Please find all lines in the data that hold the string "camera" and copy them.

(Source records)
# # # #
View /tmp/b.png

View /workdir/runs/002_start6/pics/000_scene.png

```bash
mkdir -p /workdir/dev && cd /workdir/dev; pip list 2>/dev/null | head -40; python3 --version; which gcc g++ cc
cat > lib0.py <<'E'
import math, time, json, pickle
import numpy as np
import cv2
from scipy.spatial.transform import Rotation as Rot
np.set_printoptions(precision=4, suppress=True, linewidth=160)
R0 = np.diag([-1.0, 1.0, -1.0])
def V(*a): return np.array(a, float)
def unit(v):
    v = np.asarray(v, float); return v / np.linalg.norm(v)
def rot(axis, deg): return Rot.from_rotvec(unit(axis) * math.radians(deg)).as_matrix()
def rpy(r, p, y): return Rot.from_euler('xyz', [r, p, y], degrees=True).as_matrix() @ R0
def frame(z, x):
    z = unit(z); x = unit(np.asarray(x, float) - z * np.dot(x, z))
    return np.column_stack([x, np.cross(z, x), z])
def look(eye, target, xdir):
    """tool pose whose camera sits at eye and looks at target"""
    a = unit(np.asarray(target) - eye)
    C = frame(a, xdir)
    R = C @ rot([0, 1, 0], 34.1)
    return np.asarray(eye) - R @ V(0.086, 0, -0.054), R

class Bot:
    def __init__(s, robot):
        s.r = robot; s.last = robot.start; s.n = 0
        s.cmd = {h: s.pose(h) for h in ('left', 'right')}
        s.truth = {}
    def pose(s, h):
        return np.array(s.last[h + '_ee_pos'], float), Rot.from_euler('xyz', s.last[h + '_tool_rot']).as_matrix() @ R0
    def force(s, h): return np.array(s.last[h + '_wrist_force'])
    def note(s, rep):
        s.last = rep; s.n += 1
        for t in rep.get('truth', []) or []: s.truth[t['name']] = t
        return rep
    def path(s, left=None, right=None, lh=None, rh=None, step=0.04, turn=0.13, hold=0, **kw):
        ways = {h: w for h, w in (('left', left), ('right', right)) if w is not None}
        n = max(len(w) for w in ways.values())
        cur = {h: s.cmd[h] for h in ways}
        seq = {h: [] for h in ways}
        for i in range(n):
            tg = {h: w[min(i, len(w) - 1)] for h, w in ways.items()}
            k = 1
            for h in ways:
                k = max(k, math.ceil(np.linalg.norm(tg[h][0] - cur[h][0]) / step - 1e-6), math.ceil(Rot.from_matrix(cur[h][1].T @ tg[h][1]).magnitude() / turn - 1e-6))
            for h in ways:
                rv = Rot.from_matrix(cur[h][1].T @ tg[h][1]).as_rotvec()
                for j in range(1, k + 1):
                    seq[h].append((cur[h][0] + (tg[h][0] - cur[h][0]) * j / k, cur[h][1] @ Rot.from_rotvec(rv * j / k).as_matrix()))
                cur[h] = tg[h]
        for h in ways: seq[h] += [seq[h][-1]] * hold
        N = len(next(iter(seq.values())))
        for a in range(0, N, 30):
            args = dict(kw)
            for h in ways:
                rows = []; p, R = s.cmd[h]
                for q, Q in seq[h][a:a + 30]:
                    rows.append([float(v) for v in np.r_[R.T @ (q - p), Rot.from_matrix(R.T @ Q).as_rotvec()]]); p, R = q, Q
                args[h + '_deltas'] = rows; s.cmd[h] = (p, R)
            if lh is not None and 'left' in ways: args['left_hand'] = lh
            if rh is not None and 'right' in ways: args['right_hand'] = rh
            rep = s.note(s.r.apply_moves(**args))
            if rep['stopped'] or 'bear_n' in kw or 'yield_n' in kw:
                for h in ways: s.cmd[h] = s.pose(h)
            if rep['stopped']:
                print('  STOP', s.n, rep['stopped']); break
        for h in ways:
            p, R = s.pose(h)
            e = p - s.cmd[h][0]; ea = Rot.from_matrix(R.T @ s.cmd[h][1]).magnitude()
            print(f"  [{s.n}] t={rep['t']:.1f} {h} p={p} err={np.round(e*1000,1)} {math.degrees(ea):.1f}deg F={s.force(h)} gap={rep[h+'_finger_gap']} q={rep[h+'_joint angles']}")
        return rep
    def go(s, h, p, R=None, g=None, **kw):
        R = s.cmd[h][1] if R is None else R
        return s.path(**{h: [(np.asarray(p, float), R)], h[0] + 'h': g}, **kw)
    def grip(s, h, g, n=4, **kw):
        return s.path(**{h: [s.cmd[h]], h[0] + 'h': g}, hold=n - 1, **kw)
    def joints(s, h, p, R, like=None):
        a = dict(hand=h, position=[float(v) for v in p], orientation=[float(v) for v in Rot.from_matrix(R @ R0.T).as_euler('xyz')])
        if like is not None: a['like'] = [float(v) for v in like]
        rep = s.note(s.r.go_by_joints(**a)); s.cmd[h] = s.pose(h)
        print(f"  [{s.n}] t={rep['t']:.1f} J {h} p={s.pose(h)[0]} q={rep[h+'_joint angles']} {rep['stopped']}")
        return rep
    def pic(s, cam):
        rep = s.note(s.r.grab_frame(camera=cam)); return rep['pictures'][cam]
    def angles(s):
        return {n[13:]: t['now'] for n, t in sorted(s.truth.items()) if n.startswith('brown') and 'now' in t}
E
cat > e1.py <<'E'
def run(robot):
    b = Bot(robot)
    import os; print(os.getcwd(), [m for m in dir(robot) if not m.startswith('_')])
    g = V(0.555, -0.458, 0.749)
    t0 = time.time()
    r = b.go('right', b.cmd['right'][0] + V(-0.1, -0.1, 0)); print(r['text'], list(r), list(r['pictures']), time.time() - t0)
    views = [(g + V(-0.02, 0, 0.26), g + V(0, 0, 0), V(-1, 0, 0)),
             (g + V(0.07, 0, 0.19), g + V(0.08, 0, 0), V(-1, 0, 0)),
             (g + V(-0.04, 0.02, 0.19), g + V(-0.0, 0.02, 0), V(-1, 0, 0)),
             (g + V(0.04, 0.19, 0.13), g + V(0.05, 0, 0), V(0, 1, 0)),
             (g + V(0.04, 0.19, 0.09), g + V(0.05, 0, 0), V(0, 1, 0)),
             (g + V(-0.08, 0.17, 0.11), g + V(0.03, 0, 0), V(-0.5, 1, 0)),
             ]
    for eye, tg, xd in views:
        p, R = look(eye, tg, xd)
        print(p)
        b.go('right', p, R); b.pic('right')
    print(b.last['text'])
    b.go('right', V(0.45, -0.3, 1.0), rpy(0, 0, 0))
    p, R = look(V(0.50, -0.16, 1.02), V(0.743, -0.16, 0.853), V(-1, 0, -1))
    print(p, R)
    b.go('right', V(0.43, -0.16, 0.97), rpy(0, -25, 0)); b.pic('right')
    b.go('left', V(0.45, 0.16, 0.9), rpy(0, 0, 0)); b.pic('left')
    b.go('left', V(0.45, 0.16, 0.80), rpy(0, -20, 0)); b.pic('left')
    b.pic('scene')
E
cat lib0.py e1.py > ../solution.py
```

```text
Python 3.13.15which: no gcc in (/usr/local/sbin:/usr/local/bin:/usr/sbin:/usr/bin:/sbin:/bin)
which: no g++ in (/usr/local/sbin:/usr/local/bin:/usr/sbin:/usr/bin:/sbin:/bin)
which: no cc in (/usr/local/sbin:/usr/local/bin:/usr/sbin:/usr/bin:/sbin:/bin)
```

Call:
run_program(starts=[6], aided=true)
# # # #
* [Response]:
    """tool pose whose camera sits at eye and looks at target"""
        rep = s.note(s.r.grab_frame(camera=cam)); return rep['pictures'][cam]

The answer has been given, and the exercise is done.